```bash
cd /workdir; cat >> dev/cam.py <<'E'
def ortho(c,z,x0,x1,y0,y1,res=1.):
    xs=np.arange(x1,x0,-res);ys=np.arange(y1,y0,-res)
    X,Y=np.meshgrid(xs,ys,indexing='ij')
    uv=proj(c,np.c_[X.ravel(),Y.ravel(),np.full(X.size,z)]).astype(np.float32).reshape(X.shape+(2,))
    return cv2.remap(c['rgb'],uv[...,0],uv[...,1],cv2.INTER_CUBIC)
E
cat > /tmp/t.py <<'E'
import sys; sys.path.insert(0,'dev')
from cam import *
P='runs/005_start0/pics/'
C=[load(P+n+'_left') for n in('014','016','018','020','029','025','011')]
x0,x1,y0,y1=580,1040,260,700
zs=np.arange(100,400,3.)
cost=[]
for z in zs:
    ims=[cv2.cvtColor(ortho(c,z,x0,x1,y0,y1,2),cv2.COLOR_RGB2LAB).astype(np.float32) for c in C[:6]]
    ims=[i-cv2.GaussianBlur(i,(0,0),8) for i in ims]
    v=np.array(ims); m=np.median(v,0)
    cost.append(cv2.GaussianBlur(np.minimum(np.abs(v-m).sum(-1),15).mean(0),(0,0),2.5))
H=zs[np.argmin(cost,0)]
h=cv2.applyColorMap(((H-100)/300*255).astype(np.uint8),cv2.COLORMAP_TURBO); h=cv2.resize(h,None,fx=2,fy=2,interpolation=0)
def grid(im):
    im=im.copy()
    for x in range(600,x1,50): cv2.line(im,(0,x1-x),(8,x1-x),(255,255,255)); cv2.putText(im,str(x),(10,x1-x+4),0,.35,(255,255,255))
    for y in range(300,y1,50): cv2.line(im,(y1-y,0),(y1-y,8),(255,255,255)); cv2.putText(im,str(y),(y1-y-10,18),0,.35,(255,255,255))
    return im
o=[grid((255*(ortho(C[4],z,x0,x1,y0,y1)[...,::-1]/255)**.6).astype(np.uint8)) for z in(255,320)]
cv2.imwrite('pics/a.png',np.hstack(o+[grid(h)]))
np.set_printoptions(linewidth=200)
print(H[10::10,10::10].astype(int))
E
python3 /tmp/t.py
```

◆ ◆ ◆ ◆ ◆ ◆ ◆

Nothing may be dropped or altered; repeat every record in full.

```bash
cd /workdir; cat >> dev/cam.py <<'E'
def ortho(c,z,x0,x1,y0,y1,res=1.):
    xs=np.arange(x1,x0,-res);ys=np.arange(y1,y0,-res)
    X,Y=np.meshgrid(xs,ys,indexing='ij')
    uv=proj(c,np.c_[X.ravel(),Y.ravel(),np.full(X.size,z)]).astype(np.float32).reshape(X.shape+(2,))
    return cv2.remap(c['rgb'],uv[...,0],uv[...,1],cv2.INTER_CUBIC)
E
cat > /tmp/t.py <<'E'
import sys; sys.path.insert(0,'dev')
from cam import *
P='runs/005_start0/pics/'
C=[load(P+n+'_left') for n in('014','016','018','020','029','025','011')]
x0,x1,y0,y1=580,1040,260,700
zs=np.arange(100,400,3.)
cost=[]
for z in zs:
    ims=[cv2.cvtColor(ortho(c,z,x0,x1,y0,y1,2),cv2.COLOR_RGB2LAB).astype(np.float32) for c in C[:6]]
    ims=[i-cv2.GaussianBlur(i,(0,0),8) for i in ims]
    v=np.array(ims); m=np.median(v,0)
    cost.append(cv2.GaussianBlur(np.minimum(np.abs(v-m).sum(-1),15).mean(0),(0,0),2.5))
H=zs[np.argmin(cost,0)]
h=cv2.applyColorMap(((H-100)/300*255).astype(np.uint8),cv2.COLORMAP_TURBO); h=cv2.resize(h,None,fx=2,fy=2,interpolation=0)
def grid(im):
    im=im.copy()
    for x in range(600,x1,50): cv2.line(im,(0,x1-x),(8,x1-x),(255,255,255)); cv2.putText(im,str(x),(10,x1-x+4),0,.35,(255,255,255))
    for y in range(300,y1,50): cv2.line(im,(y1-y,0),(y1-y,8),(255,255,255)); cv2.putText(im,str(y),(y1-y-10,18),0,.35,(255,255,255))
    return im
o=[grid((255*(ortho(C[4],z,x0,x1,y0,y1)[...,::-1]/255)**.6).astype(np.uint8)) for z in(255,320)]
cv2.imwrite('pics/a.png',np.hstack(o+[grid(h)]))
np.set_printoptions(linewidth=200)
print(H[10::10,10::10].astype(int))
E
python3 /tmp/t.py
```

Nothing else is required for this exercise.